I remember in law--and we have a number of lawyers on this board--that they always looked at what was reasonably foreseeable. That was often one of the tests that you entered into. When we were in school, it was what the person on the Clapham omnibus would anticipate. So I think that if there is a change from this forecasting of precedent, then I will undertake to advise.

Ms. Friesen: Just for the record, what we are considering here is not MPIC's policy. I will certainly be looking at that in another area. What we are looking at is the policy, the role, and the jurisdiction, I guess, of the board. Yes, indeed, at least two of the board on this occasion were lawyers. The third may well have been, I cannot tell.

I am quoting from--the particular area of the decision that I am interested in is on page 9 of the decision. It does, just for the minister's clarification as well, deal with the 180 days, the first 180 days after the accident is how I understand it. I thank the minister for looking into this. We would certainly welcome any further information on this. I understand what he is outlining, the precedent-driven nature of this board.

Could I ask what the other side of that is? What is the situation for people who might have gone before, or who in fact did go before with similar situations but may not have gone to appeal, may have lost, as they saw it, their case at the MPIC level or indeed may have gone to appeal? I do not know, I think there are about a hundred cases that the board has seen. I do not know how many would actually fall into this category. What is the situation for others at the lower level and others who receive their judgments before this precedent?

Mr. Radcliffe: Part of my answer is entering into jurisprudential theory. Part of that is that there is a body of law that is infinite and has always been, and that mankind's journey through the development of law is that we are continually realizing on something which has always existed and known. This is a fiction, of course, this is a legal fiction. But this is the theory upon which the courts continually function. So the Court of Appeal or the Supreme Court of Canada will often develop a branch of law or take an issue in a particular direction. It is assumed that this always has been and that that court decision is just recognizing a status and a new plateau of knowledge.

The difficulty, of course, is that people I believe would be time-barred from going back and reviewing their circumstances. In this particular case, it is prospective development rather than reflective, going backwards. So people who are beyond the time limit of appeal are in fact regrettably--and I say that sincerely--barred from realizing their rights.

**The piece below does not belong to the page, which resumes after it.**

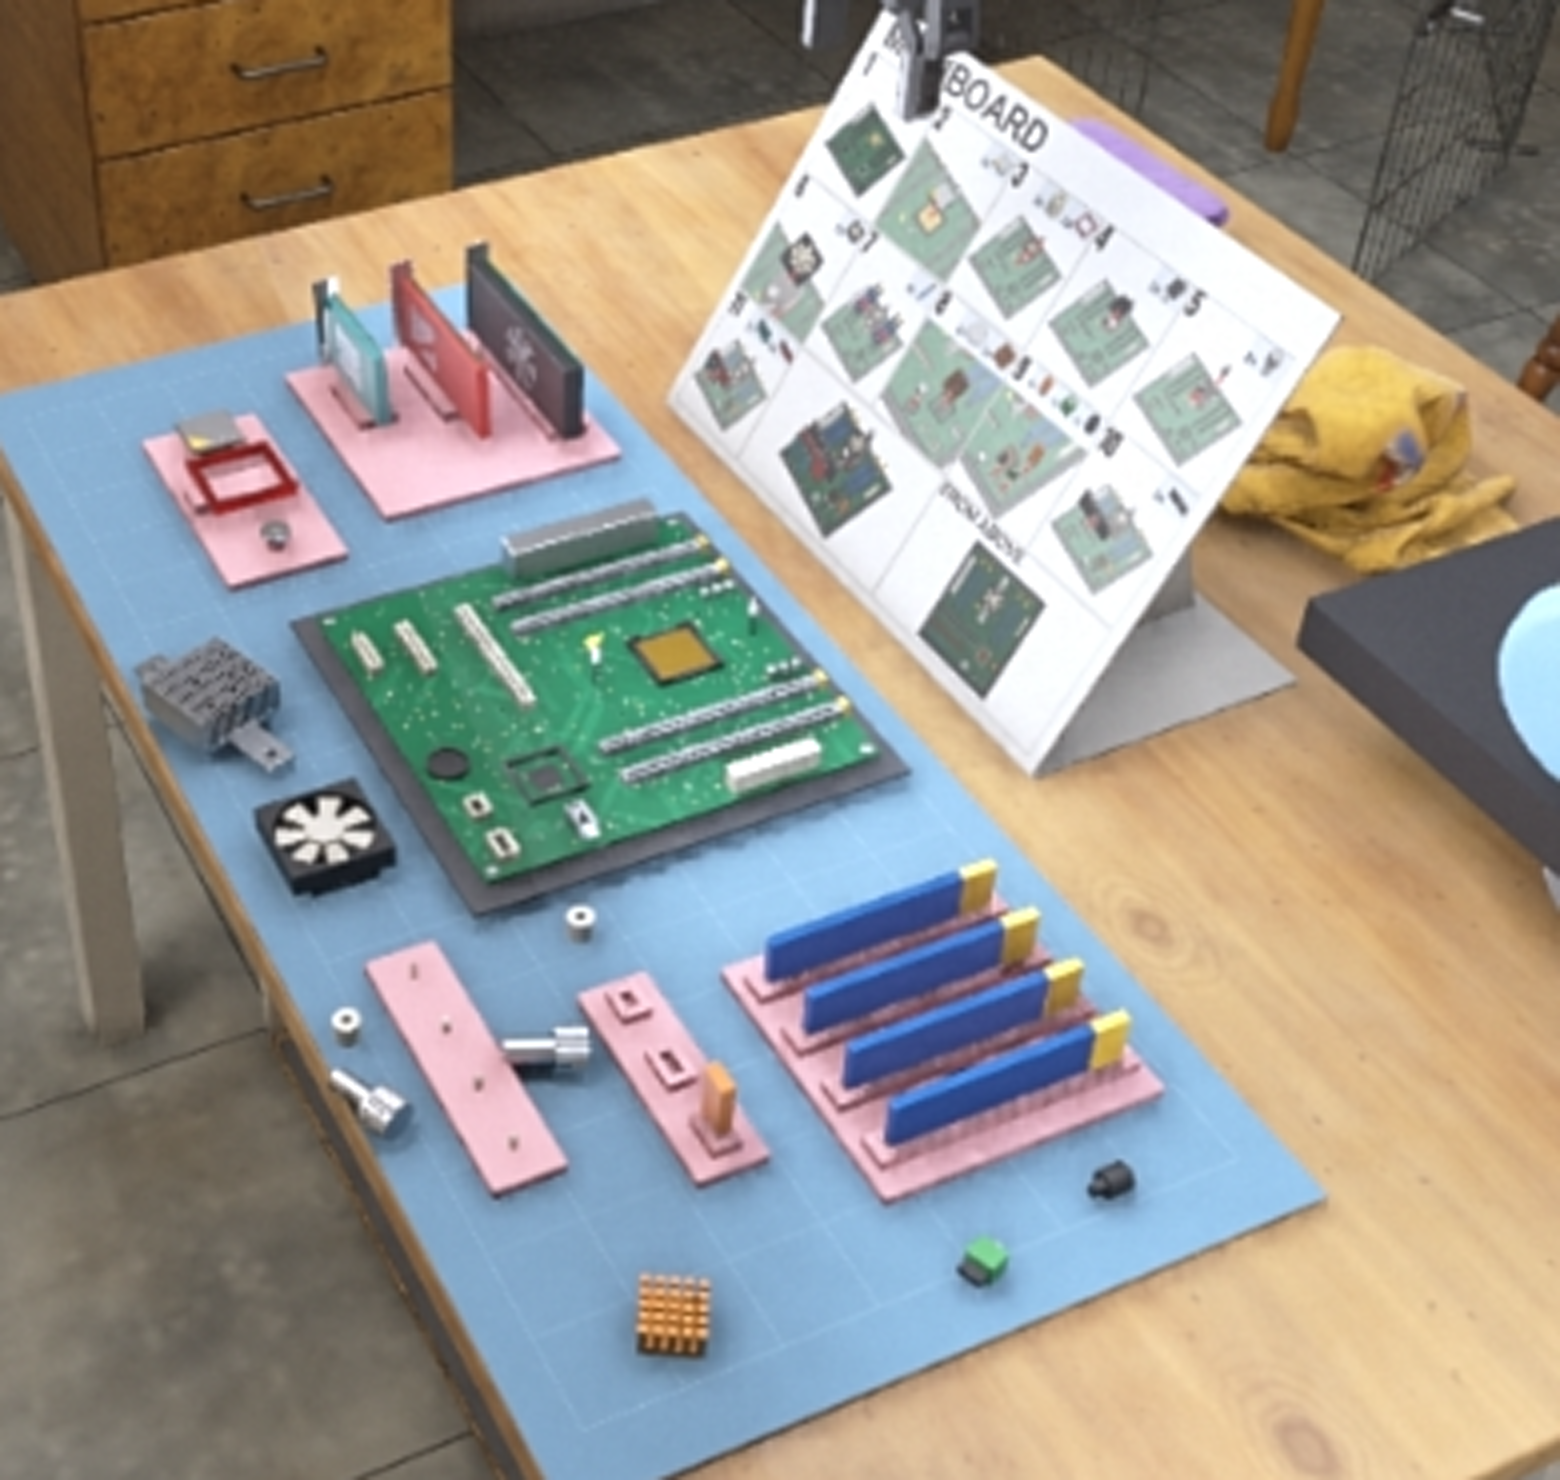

An Honourable Member: Shall we adjourn for five minutes?

Ms. Friesen: Yes, I can continue discussing jurisprudence, most interesting, or we could take an adjournment--recess, sorry, for three minutes.

An Honourable Member: Sure.

The Acting Chairperson (Mr. Penner): Let us make it five. It gives me an opportunity to do what I was going to do before. Is that all right--five minutes? [agreed]

The committee recessed at 3:25 p.m.

________

After Recess

The committee resumed at 3:33 p.m.

Mr. Radcliffe: Mr. Chairman, for the benefit of the honourable member and the record, I would like to add in further amplification of my answer that as a result of the decision which we have been talking about that the honourable member referred to, there was a revision of the Autopac pamphlet on March 1, '97. On page 48, the pamphlet says as follows: Section (d) Nonearners receive no income replacement indemnity for the first 180 days after the accident unless they can show that they would have held employment. So that is almost reflective of the statute.

Then subsection (f): People unemployed at the time of the accident who can show that they had secured employment which was to have begun after the accident receive an income replacement indemnity based on that employment.

So it would appear that MPI have now, as a result of this decision, made their language more generic and general. I can advise that the decision by the board is determinative of the issue now, that MPI must follow the decision, and that does set the precedent.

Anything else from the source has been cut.